Everyone Dies in the End #5
Cindy
Cindy lay on the cold floor, trying to breathe, trying to stay conscious. She could pull air through her nose, and that had been enough for the trip to the farmhouse, but the vampires had done the work. She had been nothing but an unwilling captive on the older one’s shoulders. There had been no exertion. That was not the case with her teleportation, if that was what it could be called. Her gift was unable to move her a centimeter; at least never before, but now she stared at the damp imprint of her body on the concrete floor twelve inches distant and realized this time had been different. This time she had moved. Not far, but distinctly. Why? Maybe the passion of her will, the desperation. She didn't know what had enhanced her ability, and right now, she didn't care.
But that movement, her disappearance, the exertion of transporting, had exhausted her. Again she sucked the damp air through her nose, struggling for the oxygen her body needed. She couldn’t pass out. What if the vampire returned? She willed her heart to slow, concentrated on pushing the air to her body, and slowly her breathing slowed, her focus returned.

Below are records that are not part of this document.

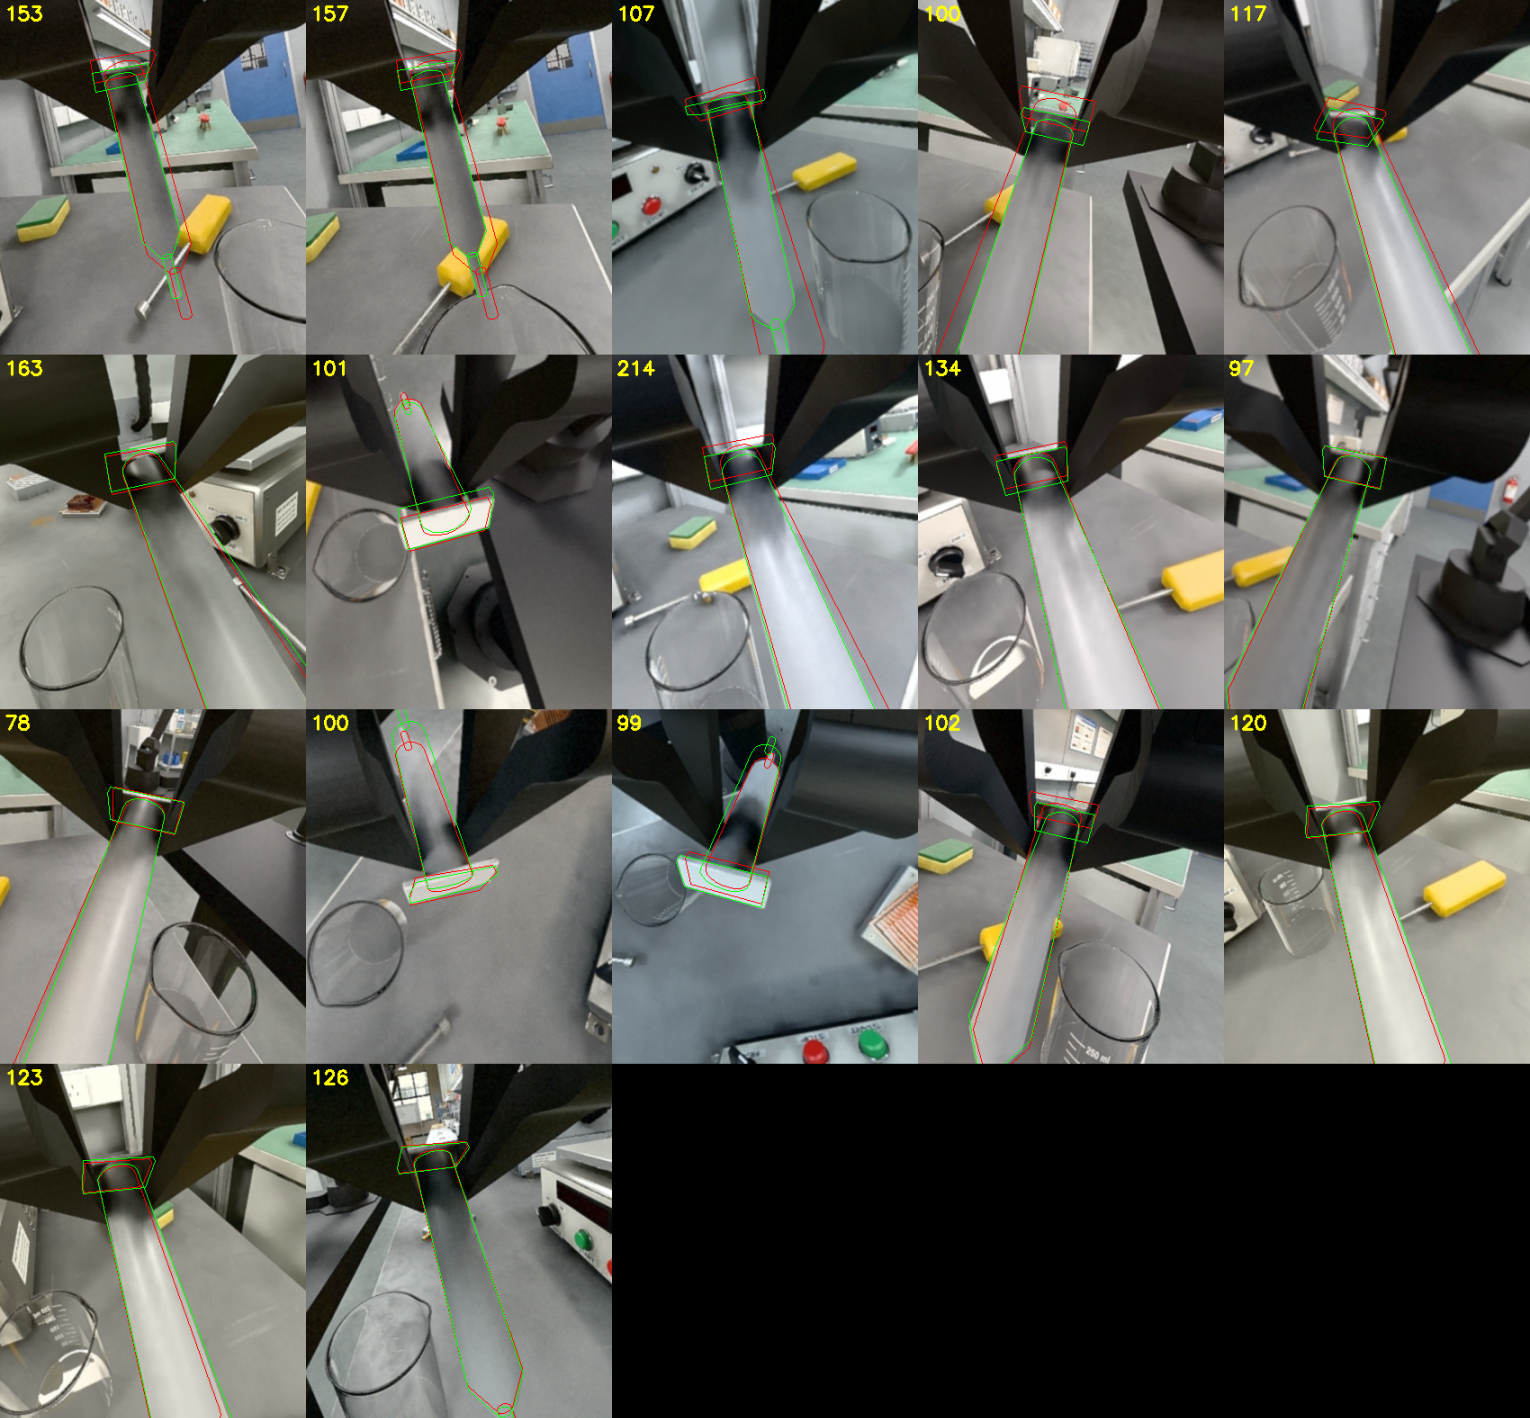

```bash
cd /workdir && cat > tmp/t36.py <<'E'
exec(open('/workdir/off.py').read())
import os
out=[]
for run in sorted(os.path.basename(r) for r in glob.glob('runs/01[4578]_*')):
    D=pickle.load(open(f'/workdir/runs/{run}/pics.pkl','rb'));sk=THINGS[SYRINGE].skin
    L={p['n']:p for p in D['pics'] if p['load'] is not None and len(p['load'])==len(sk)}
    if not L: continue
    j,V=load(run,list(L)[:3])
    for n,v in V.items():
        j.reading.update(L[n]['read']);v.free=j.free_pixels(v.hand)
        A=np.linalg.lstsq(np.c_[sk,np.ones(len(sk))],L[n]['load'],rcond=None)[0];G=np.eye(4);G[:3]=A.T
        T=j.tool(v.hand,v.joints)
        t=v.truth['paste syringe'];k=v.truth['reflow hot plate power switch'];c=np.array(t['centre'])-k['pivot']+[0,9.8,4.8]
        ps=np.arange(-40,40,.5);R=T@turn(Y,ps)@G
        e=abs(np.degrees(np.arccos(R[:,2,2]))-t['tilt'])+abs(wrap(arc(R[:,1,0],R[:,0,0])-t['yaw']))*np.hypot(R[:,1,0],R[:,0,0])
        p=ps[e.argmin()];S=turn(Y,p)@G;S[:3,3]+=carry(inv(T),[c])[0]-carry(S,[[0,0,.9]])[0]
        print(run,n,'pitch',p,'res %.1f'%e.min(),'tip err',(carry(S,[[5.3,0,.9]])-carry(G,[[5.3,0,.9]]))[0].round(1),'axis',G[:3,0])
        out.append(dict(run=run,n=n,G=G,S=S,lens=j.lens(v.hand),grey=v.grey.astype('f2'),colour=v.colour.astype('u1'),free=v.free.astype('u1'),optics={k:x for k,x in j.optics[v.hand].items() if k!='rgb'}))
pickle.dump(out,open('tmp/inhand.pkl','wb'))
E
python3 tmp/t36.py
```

With her focus came the question. Why? Why didn't the vampires kill her? She knew their ways, knew them better than most, knew them before their revelation. Her mother had made sure she had the knowledge. Yes, vampires were intelligent, ruthless, cunning, even protective of their own, but they weren't kidnappers. They had no use for the lesser species, as they referred to humans. Humans were one thing, and one thing only--food. Why? It was a question she knew she must answer if she hoped to stay alive.
Questions were well and good, but she wasn’t finding any answers till the ropes were off her. Fortunately, her former captors weren’t lacking in confidence. Her bounds were lose. Obviously, they felt they had little to fear from a human. She had been tied tighter when she played games with Eddie. He liked to play rough, and truth be known, she did too. The trick to slipping bounds was to go counter strain. Don’t pull against the ropes, give them their respect, go with them.
Cindy let the air out of her lungs and relaxed her body, stretching her bound hands toward her ankles as curled her feet toward the small of her back. There, there. She could feel the slack. She visualized her hands smaller. She wasn’t sure if it made them so, but she thought she could feel even more slack. She rubbed the wrists against the rope, rubbed them raw, rubbed them bloody, using the blood to lubricate the ropes, make them slippery, slimy, slick, and… there! One hand was out, then the other. Ten seconds later she had untied her feet, pulled the gag from her mouth and stood.
Up the stairs, quickly, yet quietly, hoping to find something useful in the room above. She knew there wasn’t anyone alive, if there had been, the vampire would never have returned for her. She was right, no one lived, but wished she hadn’t been. The stench of blood was overpowering, the bodies, at least what she could make out in the dim darkness, weren’t bodies anymore, but rather shredded lumps of flesh, and her vomit was as hot as it was instantaneous.
For a moment she stood in the doorway, the soup of bloody goo seeping through the side holes in her converse high tops, tears streaming down her cheeks. She wiped the vomit from her lips with the back of her hand, smearing the tears, fighting another wave of nausea. Fighting the urge to quit, to sink down, to lie in the blood, fecal matter, and flesh till something—a soldier, a ganger, something—added her blood to the primordial stew covering the tile, but she knew she couldn’t. Her life wasn’t about her. She touched the locket safely ensconced in her Levi’s watch pocket and smiled. It was about Eddie. It was about finding him. She set her mouth in a grim line and set about the business at hand.
She stepped to the kitchen’s door, careful not to put a foot on the unidentified lumps of flesh or clothing. At the door, her toe stubbed something hard, and she barely stifled a yelp. Something about the hardness was different, not like bone, and certainly not flesh. She remembered the booms, the gunshots, and slowly she crouched, running her hand down her leg, to her toe, to the object. Gritting her teeth, she closed her hand on the sticky, hard shotgun.
Five minutes later she stood at the farmhouse door. Finding shells for the gun hadn’t been hard. Not after she steeled herself to the task. It only took five minutes, one retching, and two bodies. She used the weak light at the door and the tail of her shirt to clean the weapon. It wasn’t much different from the 12-gage Eddie used on Quail. A breeze had kicked up, and the air smelled like dawn, surprisingly fresh. A direct contrast from her vomit and blood encrusted shirt. Its reek filled her nose and she fought another wave of nausea. Without hesitation, she tore it off. It was no longer a world where shirts mattered. No shirt would protect her—she jacked a round into the shotgun’s chamber—but the shotgun just might.